Covid-19 : aucun traitement testé durant les essais cliniques de l’OMS ne fonctionne

Science

Par Felix Gouty le

L’Organisation mondiale de la santé a donné son verdict et il n’est pas très encourageant. D’après, les résultats de ses essais Solidarity, aucun des quatre médicaments étudiés contre le COVID-19 ne parvient à réduire la mortalité.

Crédits : padrinan / Pixabay.

Le COVID-19 n’a définitivement pas dit son dernier mot. Des biologistes et médecins mandatés par l’Organisation mondiale de la santé (OMS) annoncent aujourd’hui l’échec des premiers essais Solidarity. Ces derniers ont été réalisés dans l’urgence de la pandémie dans l’espoir de dénicher un traitement efficace contre le coronavirus SARS-CoV-2 parmi des médicaments existants. Selon les conclusions des chercheurs (encore en pré-publication), ni l’hydroxychloroquine, ni le Remdesivir, ni le Lopinavir (associé au Ritonavir), ni l’Interféron-β1a, ni même l’association de ces deux derniers n’a « définitivement réduit la mortalité, la nécessité d’assistance respiratoire ou la durée d’hospitalisation » des patients, malades du COVID-19, traités avec l’un de ces médicaments antiviraux.

De tristes conclusions

Les essais Solidarity ont été effectués, par un système de randomisation (sélection aléatoire et suivi anonymisé), sur 11 266 adultes pris en charge par 405 hôpitaux de 30 pays du monde. 4 088 d’entre eux n’ont reçu aucun des médicaments cités pour constituer un groupe contrôle, nécessaire pour comparer et relever l’efficacité. En tout, 1 253 morts ont été recensés durant ces essais, amenant à un taux de mortalité (sur 28 jours d’observation) de 12% en moyenne – contre 39% pour les patients qui ont nécessité une assistance respiratoire. Aucun traitement n’a entraîné une réduction de cette moyenne en comparaison avec le groupe contrôle. Pour rappel, l’hydroxychloroquine est généralement utilisée pour traiter le paludisme et a été au centre de nombreuses controverses ces derniers mois. Le Remdesivir a été à l’origine développé par le laboratoire Gilead pour combattre le virus Ebola. Le duo Lopinavir/Ritonavir est administré à certains malades du VIH (virus de l’immunodéficience humaine), tandis que l’Interféron-β1a est un traitement contre la sclérose en plaques. Selon les chercheurs derrière les essais Solidarity, « l’inefficacité de ces traitements (contre le COVID-19) suffit à réfuter les premiers espoirs, émis par de précédentes études de moindre envergure, qu’ils seraient capables de réduire la mortalité ou la durée d’hospitalisation des malades. »

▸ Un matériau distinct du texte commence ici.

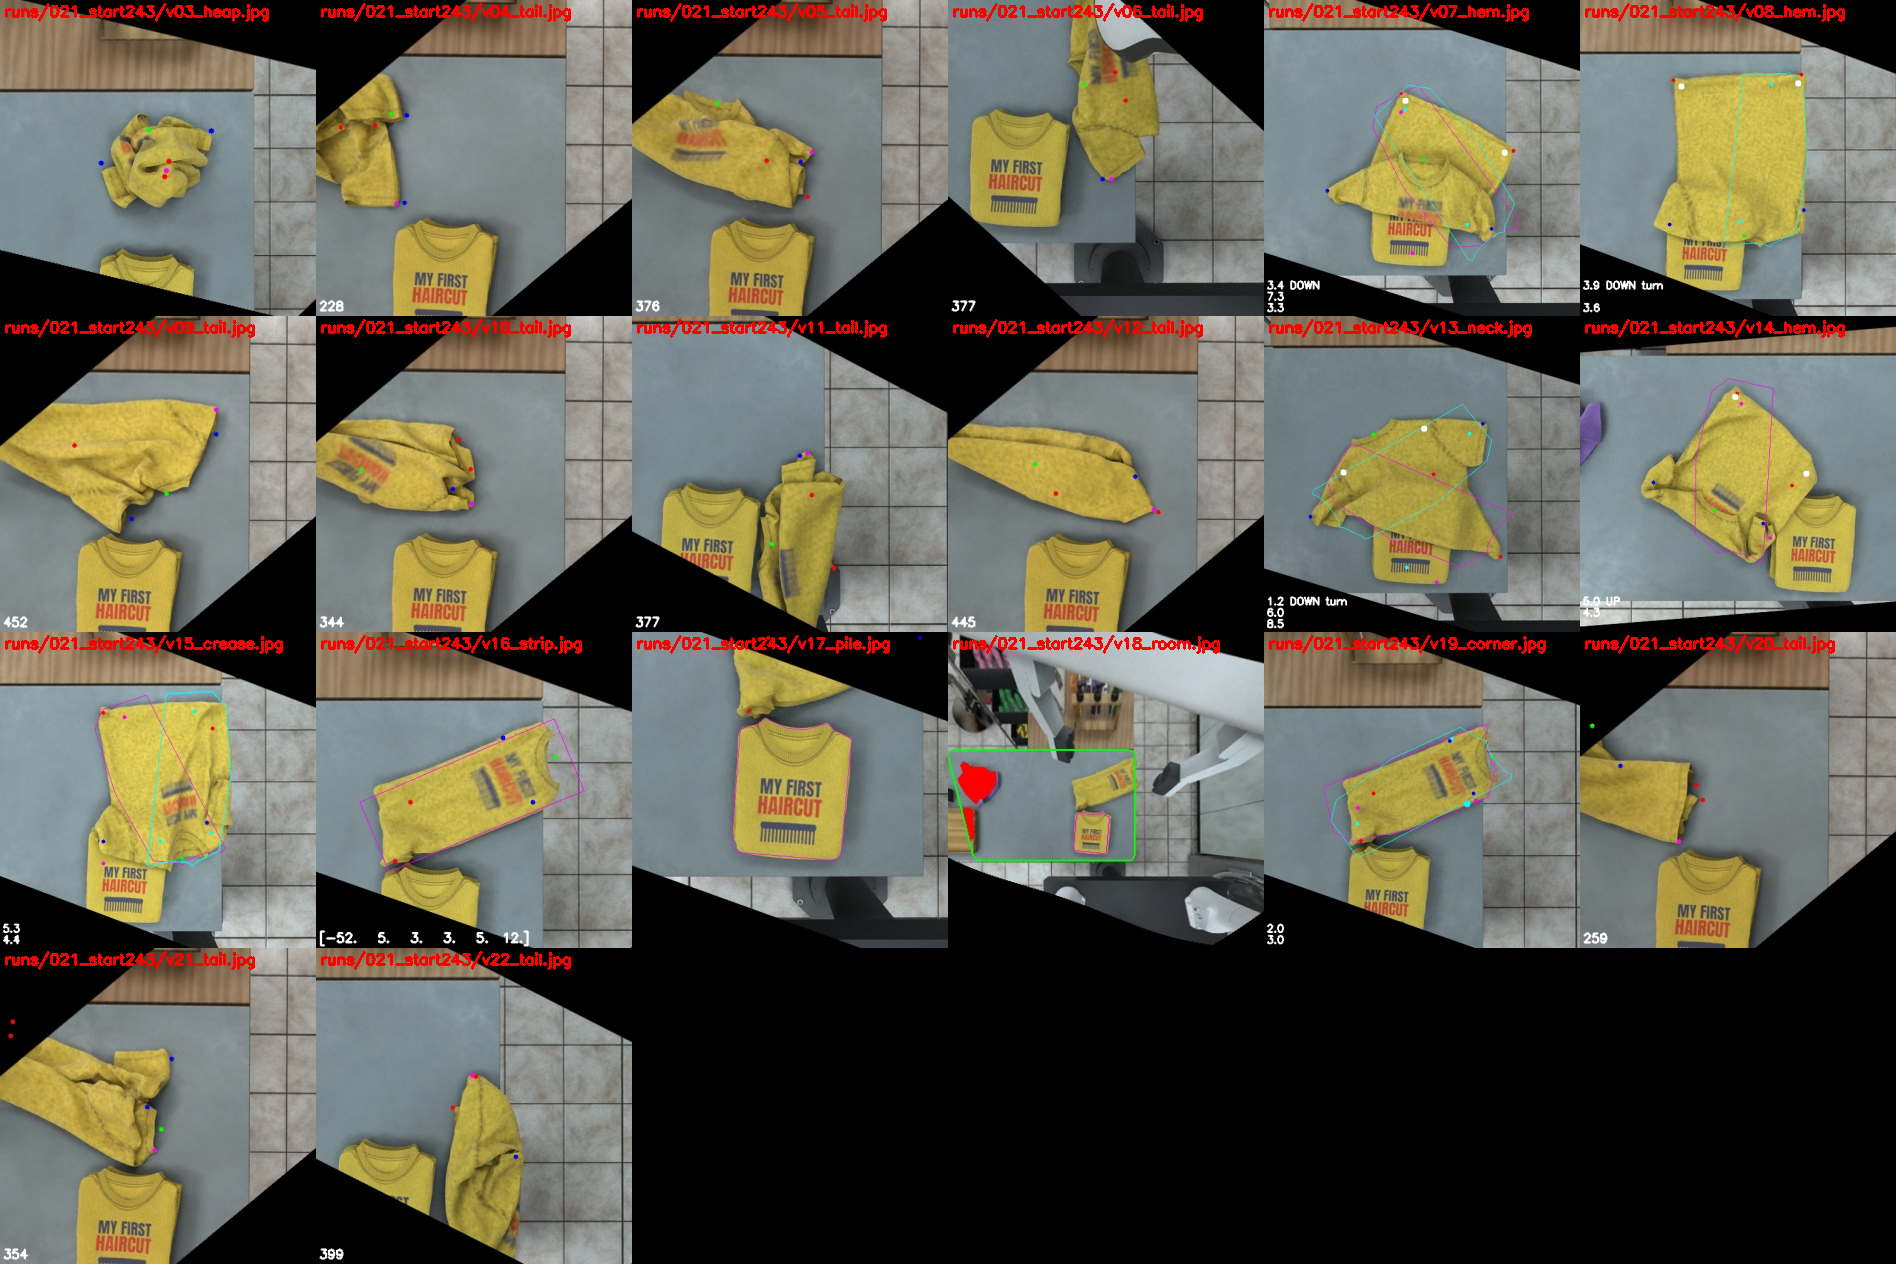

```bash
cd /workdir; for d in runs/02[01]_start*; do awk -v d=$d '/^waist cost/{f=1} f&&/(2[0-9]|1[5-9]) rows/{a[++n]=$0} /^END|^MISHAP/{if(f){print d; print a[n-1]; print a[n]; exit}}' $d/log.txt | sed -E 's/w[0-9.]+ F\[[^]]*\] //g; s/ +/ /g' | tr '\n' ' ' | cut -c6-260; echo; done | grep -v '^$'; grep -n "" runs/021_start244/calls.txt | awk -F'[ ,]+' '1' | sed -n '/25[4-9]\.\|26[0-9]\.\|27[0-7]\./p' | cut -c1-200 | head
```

L’espoir demeure, même au cœur de la seconde vague

Le matin du samedi 17 octobre, premier jour du couvre-feu mis en place en France, plus de 32 000 nouveaux cas de contamination au COVID-19 ont été ajoutés à la longue liste des malades. Un nouveau triste record, selon Le Parisien, sans compter les 90 victimes supplémentaires. Alors que la seconde vague pandémique frappe durement en Europe, le déploiement d’un vaccin n’aura pas lieu avant quelques mois. L’OMS indique cependant qu’elle n’a pas perdu tout espoir. Les essais Solidarity continuent à suivre 2000 patients par mois. Néanmoins, désormais, les traitements étudiés s’attarderont davantage sur d’autres traitements immunomodulateurs (qui agissent sur le système immunitaire) ou des anticorps monoclonaux anti-SARS-CoV-2. D’autres essais comme Recovery au Royaume-Uni (à ne pas confondre avec les essais Discovery de l’Inserm, en France) ont eu des conclusions positives concernant d’autres médicaments comme la dexaméthasone ou une molécule secrète de l’Institut Pasteur de Lille.